Though I had hired chambers in the Fort and a house in Girgaum, God would not let me settle down. Scarcely had I moved into my new house when my second son Manilal, who had already been through an acute attack of small-pox some years back, had a severe attack of typhoid, combined with pneumonia and signs of delirium at night.

    The doctor was called in. He said medicine would have little effect, but eggs and chicken broth might be given with profit.

    Manilal was only ten years old. To consult his wishes was out of the question. Being his guardian, I had to decide. The doctor was a very good Parsi. I told him that we were all vegetarians, and that I could not possibly give either of the two things to my son. Would he therefore recommend something else?

    'Your son's life is in danger,' said the good doctor. 'We could give him milk diluted with water, but that will not give him enough nourishment. As you know, I am called in by many Hindu families, and they do not object to anything I prescribe. I think you will be well advised not to be so hard on your son.'

    'What you say is quite right,' said I. 'As a doctor you could not do otherwise. But my responsibility is very great. If the boy had been grown up, I should certainly have tried to ascertain his wishes and respected them. But here I have to think and decide for him. To my mind it is only on such occasions that a man's faith is truly tested. Rightly or wrongly, it is part of my religious conviction that man may not eat meat, eggs, and the like. There should be a limit even to the means of keeping ourselves alive. Even for life itself we may not do certain things. Religion, as I understand it, does not permit me to use meat or eggs for me or mine even on occasions like this, and I must therefore take the risk that you say is likely. But I beg of you one thing. As I cannot avail myself of your treatment, I propose to try some hydropathic remedies which I happen to know. But I shall not know how to examine the boy's pulse, chest, lungs, etc. If you will kindly look in from time to time to examine him and keep me informed of his condition, I shall be grateful to you.'

    The good doctor appreciated my difficulty and agreed to my request. Though Manilal could not have made his choice, I told him what had passed between the doctor and myself and asked him his opinion.

    'Do try your hydropathic treatment,' he said. 'I will not have eggs or chicken broth.'

    This made me glad, though I realized that if I had given him either of these, he would have taken it.

    I knew Kuhne's treatment, and had tried it too. I knew as well that fasting also could be tried with profit. So I began to give Manilal hip baths according to Kuhne, never keeping him in the tub for more than three minutes, and kept him on orange juice mixed with water for three days.

    But the temperature persisted, going up to 104 degrees. At night he would be delirious. I began to get anxious. What would people say of me? What would my elder brother think of me? Could we not call in another doctor? Why not have an Ayurvedic physician? What right had the parents to inflict their fads on their children?
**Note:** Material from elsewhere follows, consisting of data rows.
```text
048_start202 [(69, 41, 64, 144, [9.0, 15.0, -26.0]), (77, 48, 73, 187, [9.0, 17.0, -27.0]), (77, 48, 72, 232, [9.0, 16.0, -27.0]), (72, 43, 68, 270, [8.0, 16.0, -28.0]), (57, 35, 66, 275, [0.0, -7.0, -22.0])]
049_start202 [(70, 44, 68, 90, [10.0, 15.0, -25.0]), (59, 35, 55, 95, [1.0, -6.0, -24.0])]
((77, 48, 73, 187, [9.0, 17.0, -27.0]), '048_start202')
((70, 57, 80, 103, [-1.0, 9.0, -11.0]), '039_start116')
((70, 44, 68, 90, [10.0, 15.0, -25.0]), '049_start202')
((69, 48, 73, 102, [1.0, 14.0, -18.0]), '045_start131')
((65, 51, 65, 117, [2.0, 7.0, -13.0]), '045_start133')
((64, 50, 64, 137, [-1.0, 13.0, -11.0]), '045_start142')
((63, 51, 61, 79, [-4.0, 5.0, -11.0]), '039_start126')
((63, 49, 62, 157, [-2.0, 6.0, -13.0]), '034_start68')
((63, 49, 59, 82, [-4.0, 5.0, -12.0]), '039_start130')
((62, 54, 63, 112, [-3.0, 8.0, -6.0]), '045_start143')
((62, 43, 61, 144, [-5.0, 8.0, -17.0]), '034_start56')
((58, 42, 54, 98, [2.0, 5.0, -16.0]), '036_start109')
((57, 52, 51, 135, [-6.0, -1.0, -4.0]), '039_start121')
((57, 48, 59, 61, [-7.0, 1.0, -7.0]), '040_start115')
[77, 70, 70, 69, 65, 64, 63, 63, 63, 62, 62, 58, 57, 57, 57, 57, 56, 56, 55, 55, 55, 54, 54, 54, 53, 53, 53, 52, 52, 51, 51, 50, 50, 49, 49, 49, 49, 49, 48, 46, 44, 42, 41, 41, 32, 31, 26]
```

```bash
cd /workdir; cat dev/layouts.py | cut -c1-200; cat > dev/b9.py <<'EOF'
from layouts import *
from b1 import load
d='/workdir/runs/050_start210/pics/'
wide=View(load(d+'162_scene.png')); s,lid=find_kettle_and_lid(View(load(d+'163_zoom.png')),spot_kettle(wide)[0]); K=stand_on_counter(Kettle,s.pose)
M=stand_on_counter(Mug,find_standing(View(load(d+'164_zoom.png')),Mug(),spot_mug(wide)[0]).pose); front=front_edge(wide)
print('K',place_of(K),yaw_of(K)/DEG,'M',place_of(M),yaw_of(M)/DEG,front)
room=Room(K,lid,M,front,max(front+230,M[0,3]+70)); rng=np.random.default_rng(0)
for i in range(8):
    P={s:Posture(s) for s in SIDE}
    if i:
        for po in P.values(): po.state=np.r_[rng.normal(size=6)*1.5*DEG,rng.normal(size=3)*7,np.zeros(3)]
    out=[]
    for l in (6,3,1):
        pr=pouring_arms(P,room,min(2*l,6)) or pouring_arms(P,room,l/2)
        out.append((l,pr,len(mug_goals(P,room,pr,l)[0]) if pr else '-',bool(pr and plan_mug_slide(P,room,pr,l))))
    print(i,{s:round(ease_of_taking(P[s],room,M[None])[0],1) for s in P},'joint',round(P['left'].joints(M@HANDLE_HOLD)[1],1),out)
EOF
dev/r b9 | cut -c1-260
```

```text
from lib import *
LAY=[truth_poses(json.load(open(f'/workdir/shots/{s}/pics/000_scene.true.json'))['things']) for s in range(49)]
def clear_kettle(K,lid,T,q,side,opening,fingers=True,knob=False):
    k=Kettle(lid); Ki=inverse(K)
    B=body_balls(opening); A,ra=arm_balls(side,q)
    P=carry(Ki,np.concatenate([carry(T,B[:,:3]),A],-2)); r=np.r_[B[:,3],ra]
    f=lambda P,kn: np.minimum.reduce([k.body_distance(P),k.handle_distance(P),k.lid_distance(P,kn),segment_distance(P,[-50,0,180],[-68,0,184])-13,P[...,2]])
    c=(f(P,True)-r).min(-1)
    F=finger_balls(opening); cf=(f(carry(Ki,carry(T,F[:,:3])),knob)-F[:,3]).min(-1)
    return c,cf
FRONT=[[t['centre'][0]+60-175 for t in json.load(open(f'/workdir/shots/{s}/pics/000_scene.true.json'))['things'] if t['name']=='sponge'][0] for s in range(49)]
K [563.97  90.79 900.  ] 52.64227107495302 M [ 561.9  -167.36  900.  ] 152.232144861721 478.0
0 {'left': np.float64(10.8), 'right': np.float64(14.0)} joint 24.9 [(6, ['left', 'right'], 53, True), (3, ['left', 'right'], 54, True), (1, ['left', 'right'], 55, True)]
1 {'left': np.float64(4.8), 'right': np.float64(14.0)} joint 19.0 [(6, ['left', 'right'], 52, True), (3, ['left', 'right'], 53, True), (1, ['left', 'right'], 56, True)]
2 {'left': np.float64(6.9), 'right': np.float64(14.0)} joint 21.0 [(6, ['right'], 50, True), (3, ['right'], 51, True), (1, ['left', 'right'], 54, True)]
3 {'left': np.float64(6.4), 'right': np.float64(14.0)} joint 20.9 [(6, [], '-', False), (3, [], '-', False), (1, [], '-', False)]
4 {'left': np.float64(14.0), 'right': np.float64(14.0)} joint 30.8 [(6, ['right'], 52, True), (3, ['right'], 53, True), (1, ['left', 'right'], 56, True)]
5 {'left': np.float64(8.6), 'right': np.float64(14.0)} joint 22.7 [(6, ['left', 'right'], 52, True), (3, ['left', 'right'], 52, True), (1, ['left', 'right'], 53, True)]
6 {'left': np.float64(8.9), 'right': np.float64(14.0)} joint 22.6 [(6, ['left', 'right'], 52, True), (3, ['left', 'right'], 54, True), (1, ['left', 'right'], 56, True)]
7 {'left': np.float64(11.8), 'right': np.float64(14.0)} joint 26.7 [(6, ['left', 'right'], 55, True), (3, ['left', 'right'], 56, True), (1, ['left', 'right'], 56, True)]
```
    I was haunted by thoughts like these. Then a contrary current would start. God would surely be pleased to see that I was giving the same treatment to my son as I would give myself. I had faith in hydropathy, and little faith in allopathy. The doctors could not guarantee recovery. At best they could experiment. The thread of life was in the hands of God. Why not trust it to Him, and in His name go on with what I thought was the right treatment?

    My mind was torn between these conflicting thoughts. It was night. I was in Manilal's bed lying by his side. I decided to give him a wet sheet pack. I got up, wetted a sheet, wrung the water out of it, and wrapped it about Manilal, keeping only his head out, and then covered him with two blankets. To the head I applied a wet towel. The whole body was burning like hot iron, and quite parched. There was absolutely no perspiration.

    I was sorely tired. I left Manilal in the charge of his mother, and went out for a walk on Chaupati to refresh myself. It was about ten o'clock. Very few pedestrians were out. Plunged in deep thought, I scarcely looked at them. 'My honour is in Thy keeping, oh Lord, in this hour of trial,' I repeated to myself. Ramanama was on my lips. After a short time I returned, my heart beating within my breast.

    No sooner had I entered the room than Manilal said, 'You have returned, Bapu?'

    'Yes, darling.'

    'Do please pull me out. I am burning.'

    'Are you perspiring, my boy?'

    'I am simply soaked. Do please take me out.'

    I felt his forehead. It was covered with beads of perspiration. The temperature was going down. I thanked God.

    'Manilal, your fever is sure to go now. A little more perspiration, and then I will take you out.'

    'Pray, no. Do deliver me from this furnace. Wrap me some other time if you like.'

    I just managed to keep him under the pack for a few minutes more by diverting him. The perspiration streamed down his forehead. I undid the pack and dried his body. Father and son fell asleep in the same bed.

    And each slept like a log. Next morning Manlial had much less fever. He went on thus for forty days on diluted milk and fruit juices. I had no fear now. It was an obstinate type of fever, but it had been got under control.

    Today Manilal is the healthiest of my boys. Who can say whether his recovery was due to God's grace, or to hydropathy, or to careful dietary and nursing? Let everyone decide according to his own faith. For my part I was sure that God had saved my honour, and that belief remains unaltered to this day.